Há cerca de cinco anos, não sendo possível chegar a Silves vindo de Lisboa a pé, nem sequer a cavalo como D. Sanches no antigo tempo da conquista, vim naturalmente de carro, a um domingo de manhã. Sou filho de Silves, a ela volto sempre durante diversos períodos, e posso por isso testemunhar que outrora, ao entrar, ali era com alegria que parava muitas vezes pelo caminho, ao encontrar amigos, novos e velhos. Não eram casos festivos nem circunstâncias inusitadas. Era a vida ao ar livre, passeios, trajectos de naturais rotinas. Era a presença salpicada da comunidade, aberta, entre lugares e passos mansos.
No ano passado, também num domingo de manhã, entrei em Silves pelo lado do Palácio de Justiça e do cemitério, rodando na direcção da praça do Município. E logo senti que a população, por mais dispersa que fosse surgindo, parecia, isso sim, ter-se evadido da cidade: não encontrei um único ser humano (aliás nem cães nem gatos), desde a Cruz de Portugal até ao número 48 da Rua 25 de Abril.

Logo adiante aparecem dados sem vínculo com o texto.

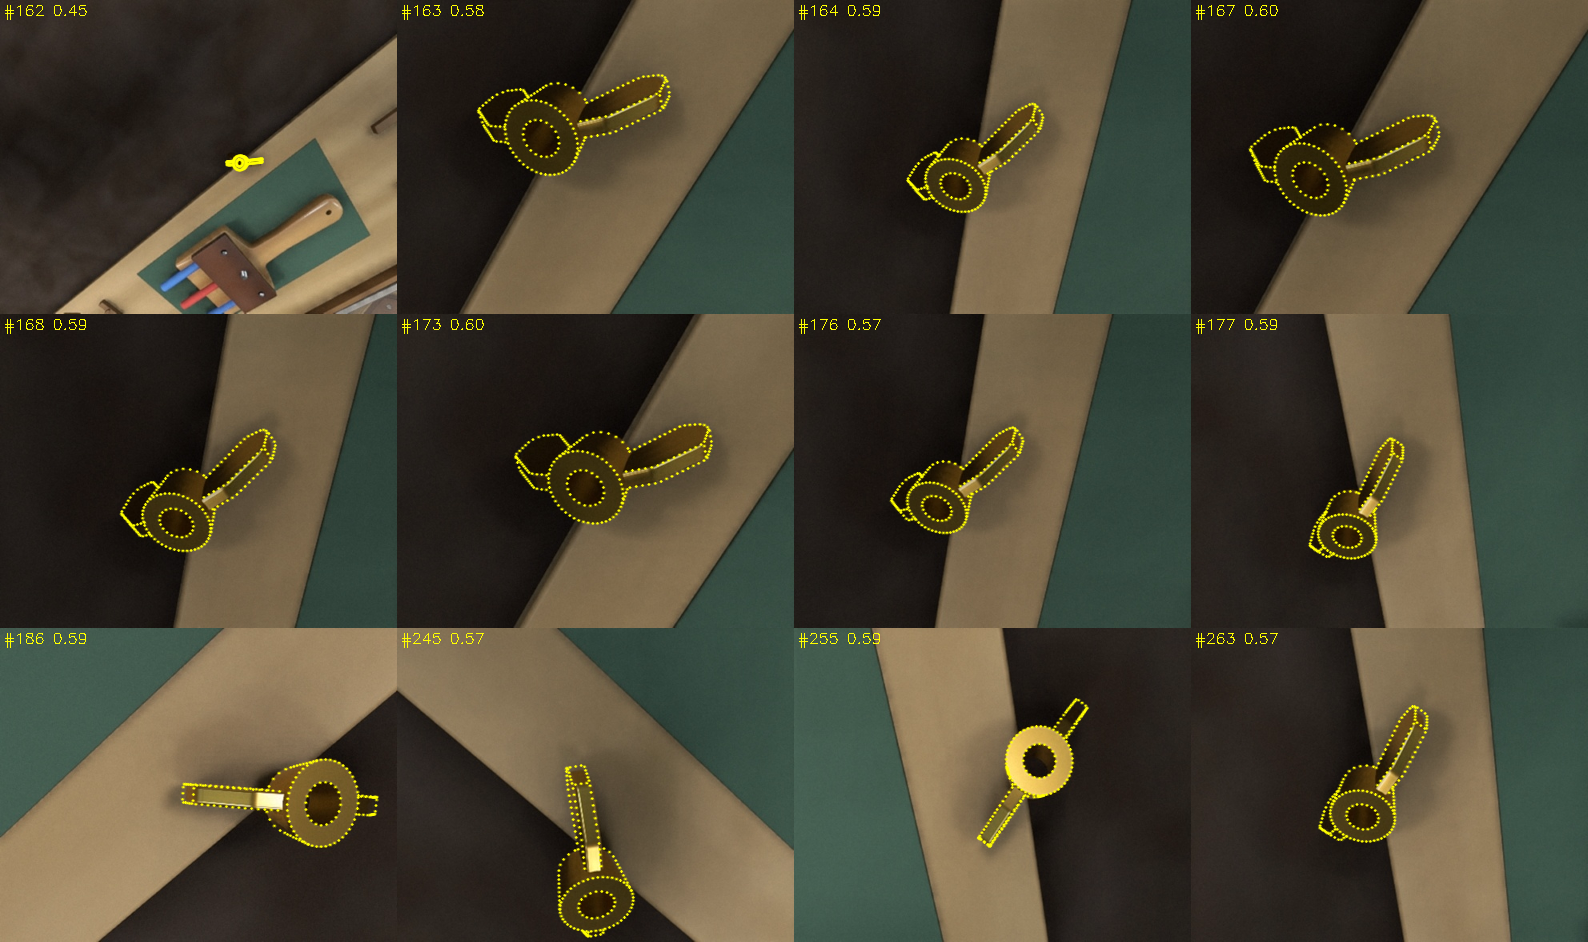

Durante aquele memorável dia, mesmo a outras horas, e apesar dos sinos da igreja, os passos que fui gastando pelas calçadas muito degradadas e pelos granitos difíceis de pisar, cumpriram um passeio nostálgico, sem gente à vista, imagem quase mítica da decadência e da desertificação do país. E é verdade que isso se verifica em muitas regiões de um interior, quilómetros sobre quilómetros.
Dias mais tarde, encontrando-me finalmente com um amigo da minha geração, decidindo com ele beber um café numa esplanada vazia, dei-lhe conta da minha perturbação relativamente à cidade. Ele começou a rir em gargalhadas redondas. Perguntei-lhe qual era a graça. O homem tornou-se sério e disse: «Tens razão. Não é caso para rir. Talvez mais próximo para se ficar triste. É verdade que a cidade foi muito abandonada por diversas emigrações, as pessoas envelheceram, deixam-se ficar em casa. Mas imagina que precisas de resolver um problema no Tribunal ou tens que procurar um amigo na zona histórica, perto do castelo, ou ainda que precisas de fazer uma deslocação até um centro de vendas, tão longe da tua casa como o Tribunal. E tu vives, aliás desde há muito, junto das Escolas antigas.
Se não tivesses carro nem táxis à disposição, e atendendo à tua idade, o que fazias?
Fiquei pasmado. Nunca tinha pensado na questão nesta perspectiva.
Disse: «Não fazia nada. Ou chamava os bombeiros.»
«Aí tens o deserto. Não é da contemporaneidade, nem de estruturas urbanas com tais configurações. Silves precisa, urgentemente (até pelo turismo), de três ou quatro sequências de transportes de reduzida escala, eléctricos, com paragens fixas e zonas facultativas, rodando por toda a via central e avenida marginal, além de outros que façam algo de semelhante, da baixa para norte, até ao castelo, e voltando em bolsa até ao parque sul, de estacionamento. Sem isto, todas as mortes sedentarizam tudo.